Le 7 novembre, Sam Rainsy s’est vu refuser l’embarquement sur un vol Paris-Bangkok. La veille, le Premier ministre thaïlandais Prayut Chan-o-cha avait affirmé que Sam Rainsy ne serait pas autorisé à regagner le Cambodge via la Thaïlande.

Complément d’information

Cette recrudescence d’actes d’intimidation, de harcèlement, d’arrestations et de menaces fait suite à la promesse de Sam Rainsy, qui réside en France, de rentrer au Cambodge ce samedi 9 novembre. Le Parti du sauvetage national du Cambodge (PSNC) a appelé à des manifestations massives ce jour-là. En réaction, les autorités cambodgiennes ont qualifié son retour planifié de tentative de coup d’État et lancé une dure répression contre les membres du PSNC.

Depuis le mois d’août, lorsque Sam Rainsy a fait cette promesse, au moins 45 anciens membres du parti ont été incarcérés et 92 accusés d’infractions à caractère politique, notamment de « complot contre l’État » et d’« attaque » pour avoir soi-disant soutenu le retour au Cambodge des leaders du PSNC installés à l’étranger. Les arrestations sont généralement menées sans respecter la procédure légale et sans mandats.

La répression a déjà eu des conséquences meurtrières au Cambodge.
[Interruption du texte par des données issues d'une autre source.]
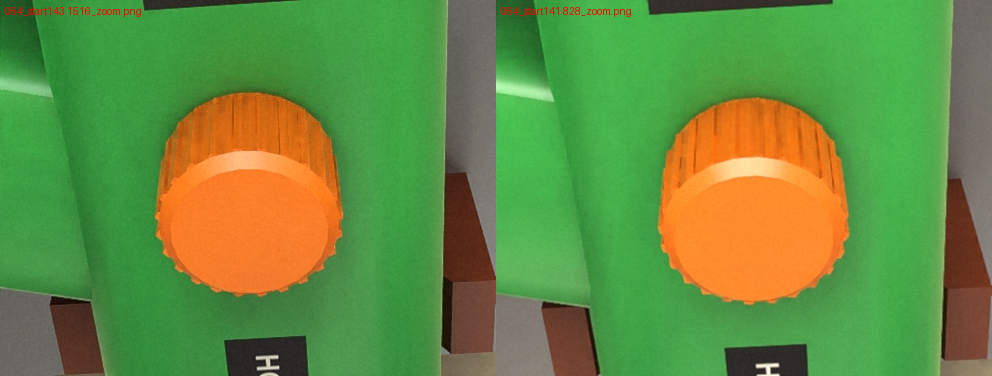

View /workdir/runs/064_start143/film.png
Le 30 octobre, Sam Bopha, militante du PSNC, a été tuée en garde à vue après avoir été arrêtée chez elle, dans la province de Svay Rieng.  Un autre militant du parti, Tith Rorn, est mort en détention peu après son arrestation arbitraire en avril. Aucune enquête indépendante n’a été menée sur les circonstances de sa mort, malgré la présence de blessures sur son corps correspondant à des coups.

Ces récents événements s’accompagnent d’une militarisation des provinces frontalières au Cambodge ; le Premier ministre Hun Sen a ordonné publiquement à l’armée d’attaquer tous les rassemblements de l’opposition qui se tiendront le 9 novembre. Les exercices militaires avec des balles réelles et le déploiement de soldats dans les villes et localités proches de la frontière thaïlandaise avivent encore les craintes quant à de possibles violences le 9 novembre.

Le président du Parti du sauvetage national du Cambodge (PSNC), Kem Sokha, est maintenu en détention pour « conspiration avec une puissance étrangère » depuis son arrestation en 2017. Après une année passée dans une prison de haute sécurité, il a été transféré et assigné à résidence sous des conditions très restrictives en septembre 2018.